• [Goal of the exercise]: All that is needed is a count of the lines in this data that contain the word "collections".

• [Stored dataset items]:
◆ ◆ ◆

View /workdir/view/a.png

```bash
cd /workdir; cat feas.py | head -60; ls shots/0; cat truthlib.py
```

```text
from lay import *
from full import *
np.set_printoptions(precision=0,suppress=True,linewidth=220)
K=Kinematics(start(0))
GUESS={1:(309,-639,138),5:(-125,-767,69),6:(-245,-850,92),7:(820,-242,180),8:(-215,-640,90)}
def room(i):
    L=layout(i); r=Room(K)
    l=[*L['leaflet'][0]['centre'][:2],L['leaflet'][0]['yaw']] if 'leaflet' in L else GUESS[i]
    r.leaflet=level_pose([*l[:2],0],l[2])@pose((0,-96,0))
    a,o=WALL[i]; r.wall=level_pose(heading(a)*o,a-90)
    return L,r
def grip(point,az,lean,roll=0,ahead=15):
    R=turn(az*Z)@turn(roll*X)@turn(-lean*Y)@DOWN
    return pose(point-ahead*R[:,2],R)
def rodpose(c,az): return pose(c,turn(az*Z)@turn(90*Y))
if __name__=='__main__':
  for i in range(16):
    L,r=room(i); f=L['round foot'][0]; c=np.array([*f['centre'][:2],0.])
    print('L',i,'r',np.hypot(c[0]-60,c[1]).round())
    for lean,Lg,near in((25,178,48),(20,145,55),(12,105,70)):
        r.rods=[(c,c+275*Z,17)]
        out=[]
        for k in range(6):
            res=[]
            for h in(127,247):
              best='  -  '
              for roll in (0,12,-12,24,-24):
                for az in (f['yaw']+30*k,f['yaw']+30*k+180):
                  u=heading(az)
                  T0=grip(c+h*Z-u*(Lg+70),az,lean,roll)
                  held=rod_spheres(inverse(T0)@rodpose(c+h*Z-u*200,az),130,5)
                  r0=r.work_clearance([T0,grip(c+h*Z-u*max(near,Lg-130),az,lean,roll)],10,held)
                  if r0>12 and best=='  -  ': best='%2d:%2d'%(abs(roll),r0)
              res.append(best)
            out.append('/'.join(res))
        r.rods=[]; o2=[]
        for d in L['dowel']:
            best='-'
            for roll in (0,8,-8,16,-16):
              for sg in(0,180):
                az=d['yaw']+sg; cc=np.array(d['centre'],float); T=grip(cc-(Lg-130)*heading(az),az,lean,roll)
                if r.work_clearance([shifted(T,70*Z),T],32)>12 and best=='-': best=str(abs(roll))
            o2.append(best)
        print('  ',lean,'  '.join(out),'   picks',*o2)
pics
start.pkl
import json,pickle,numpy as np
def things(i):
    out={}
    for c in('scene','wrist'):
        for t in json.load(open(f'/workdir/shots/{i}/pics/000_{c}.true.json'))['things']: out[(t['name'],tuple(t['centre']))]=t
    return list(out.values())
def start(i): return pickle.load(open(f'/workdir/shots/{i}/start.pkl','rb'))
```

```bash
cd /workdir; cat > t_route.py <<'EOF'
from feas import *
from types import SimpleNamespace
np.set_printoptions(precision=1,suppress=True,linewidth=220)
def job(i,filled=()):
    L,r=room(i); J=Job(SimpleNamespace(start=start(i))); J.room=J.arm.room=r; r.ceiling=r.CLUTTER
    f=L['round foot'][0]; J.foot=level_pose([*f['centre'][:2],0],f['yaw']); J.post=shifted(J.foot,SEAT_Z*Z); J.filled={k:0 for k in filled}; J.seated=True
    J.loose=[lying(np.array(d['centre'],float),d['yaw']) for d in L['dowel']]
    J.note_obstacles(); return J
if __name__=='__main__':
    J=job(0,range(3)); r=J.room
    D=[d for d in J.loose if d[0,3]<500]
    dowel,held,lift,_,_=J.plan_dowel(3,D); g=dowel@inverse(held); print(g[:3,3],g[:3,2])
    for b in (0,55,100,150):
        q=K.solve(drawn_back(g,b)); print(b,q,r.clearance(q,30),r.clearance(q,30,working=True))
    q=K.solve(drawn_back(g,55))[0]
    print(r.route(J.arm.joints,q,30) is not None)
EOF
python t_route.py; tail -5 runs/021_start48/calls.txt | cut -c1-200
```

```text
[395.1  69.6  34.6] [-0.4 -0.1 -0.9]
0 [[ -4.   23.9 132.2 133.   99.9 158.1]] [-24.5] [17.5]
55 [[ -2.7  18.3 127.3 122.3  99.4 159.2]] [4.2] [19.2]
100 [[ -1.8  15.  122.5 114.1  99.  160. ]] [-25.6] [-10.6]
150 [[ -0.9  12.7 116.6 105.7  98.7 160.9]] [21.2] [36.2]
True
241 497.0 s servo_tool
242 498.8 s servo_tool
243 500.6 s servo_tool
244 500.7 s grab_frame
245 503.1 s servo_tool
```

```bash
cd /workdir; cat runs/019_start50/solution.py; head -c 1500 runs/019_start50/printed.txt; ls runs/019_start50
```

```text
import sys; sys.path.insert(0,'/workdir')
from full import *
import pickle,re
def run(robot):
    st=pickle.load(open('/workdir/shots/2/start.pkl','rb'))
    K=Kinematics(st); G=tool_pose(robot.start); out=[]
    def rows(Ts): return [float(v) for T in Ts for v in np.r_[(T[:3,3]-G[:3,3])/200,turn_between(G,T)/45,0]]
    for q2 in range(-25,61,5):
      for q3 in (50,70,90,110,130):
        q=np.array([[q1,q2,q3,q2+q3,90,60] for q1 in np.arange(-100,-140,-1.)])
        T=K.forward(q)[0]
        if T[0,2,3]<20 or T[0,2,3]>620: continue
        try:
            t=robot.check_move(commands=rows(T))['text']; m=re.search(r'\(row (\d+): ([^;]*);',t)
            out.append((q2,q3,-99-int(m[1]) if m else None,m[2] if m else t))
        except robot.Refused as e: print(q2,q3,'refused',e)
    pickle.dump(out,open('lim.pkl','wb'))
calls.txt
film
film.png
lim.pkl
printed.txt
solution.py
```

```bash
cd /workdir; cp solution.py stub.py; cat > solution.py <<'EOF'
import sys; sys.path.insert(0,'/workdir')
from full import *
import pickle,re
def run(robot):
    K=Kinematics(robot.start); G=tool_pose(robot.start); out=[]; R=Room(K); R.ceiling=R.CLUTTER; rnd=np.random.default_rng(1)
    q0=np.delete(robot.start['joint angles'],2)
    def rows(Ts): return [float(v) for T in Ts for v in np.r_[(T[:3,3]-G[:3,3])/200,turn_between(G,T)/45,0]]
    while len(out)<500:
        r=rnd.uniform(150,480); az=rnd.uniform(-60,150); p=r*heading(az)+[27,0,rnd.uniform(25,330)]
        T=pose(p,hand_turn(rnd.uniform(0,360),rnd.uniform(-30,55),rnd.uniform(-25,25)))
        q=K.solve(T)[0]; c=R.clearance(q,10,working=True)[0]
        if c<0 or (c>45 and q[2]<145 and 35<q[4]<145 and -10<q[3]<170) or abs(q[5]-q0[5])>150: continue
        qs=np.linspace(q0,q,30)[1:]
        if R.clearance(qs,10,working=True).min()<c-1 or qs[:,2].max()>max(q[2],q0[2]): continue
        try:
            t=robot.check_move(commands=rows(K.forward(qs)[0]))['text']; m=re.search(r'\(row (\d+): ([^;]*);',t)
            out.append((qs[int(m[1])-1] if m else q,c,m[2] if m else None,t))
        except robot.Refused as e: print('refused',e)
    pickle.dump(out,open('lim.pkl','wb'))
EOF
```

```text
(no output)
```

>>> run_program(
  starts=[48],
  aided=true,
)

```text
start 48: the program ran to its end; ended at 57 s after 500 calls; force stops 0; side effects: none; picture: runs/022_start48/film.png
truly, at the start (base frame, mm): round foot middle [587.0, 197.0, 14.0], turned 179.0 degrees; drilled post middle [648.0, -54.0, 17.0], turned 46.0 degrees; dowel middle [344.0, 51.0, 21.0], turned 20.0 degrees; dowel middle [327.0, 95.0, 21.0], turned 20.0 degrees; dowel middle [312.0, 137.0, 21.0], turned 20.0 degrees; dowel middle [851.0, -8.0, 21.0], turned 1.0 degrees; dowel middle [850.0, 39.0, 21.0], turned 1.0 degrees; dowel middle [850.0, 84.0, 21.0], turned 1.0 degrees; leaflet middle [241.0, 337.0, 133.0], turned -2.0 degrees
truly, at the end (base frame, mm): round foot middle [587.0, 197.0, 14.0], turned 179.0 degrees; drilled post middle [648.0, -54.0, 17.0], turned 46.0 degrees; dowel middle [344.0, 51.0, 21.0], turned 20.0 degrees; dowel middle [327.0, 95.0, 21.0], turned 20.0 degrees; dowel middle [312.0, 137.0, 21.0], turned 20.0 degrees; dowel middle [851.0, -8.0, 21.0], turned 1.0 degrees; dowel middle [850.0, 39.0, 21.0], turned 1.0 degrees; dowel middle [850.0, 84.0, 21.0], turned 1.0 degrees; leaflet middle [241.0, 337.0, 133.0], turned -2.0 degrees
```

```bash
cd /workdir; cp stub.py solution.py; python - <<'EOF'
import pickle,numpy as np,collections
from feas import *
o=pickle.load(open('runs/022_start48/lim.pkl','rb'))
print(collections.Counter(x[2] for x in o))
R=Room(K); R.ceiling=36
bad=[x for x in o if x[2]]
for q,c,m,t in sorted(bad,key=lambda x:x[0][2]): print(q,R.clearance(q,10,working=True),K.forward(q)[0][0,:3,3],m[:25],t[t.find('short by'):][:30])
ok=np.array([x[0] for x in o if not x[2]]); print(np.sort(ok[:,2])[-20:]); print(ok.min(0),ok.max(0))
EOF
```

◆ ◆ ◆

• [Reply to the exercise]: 2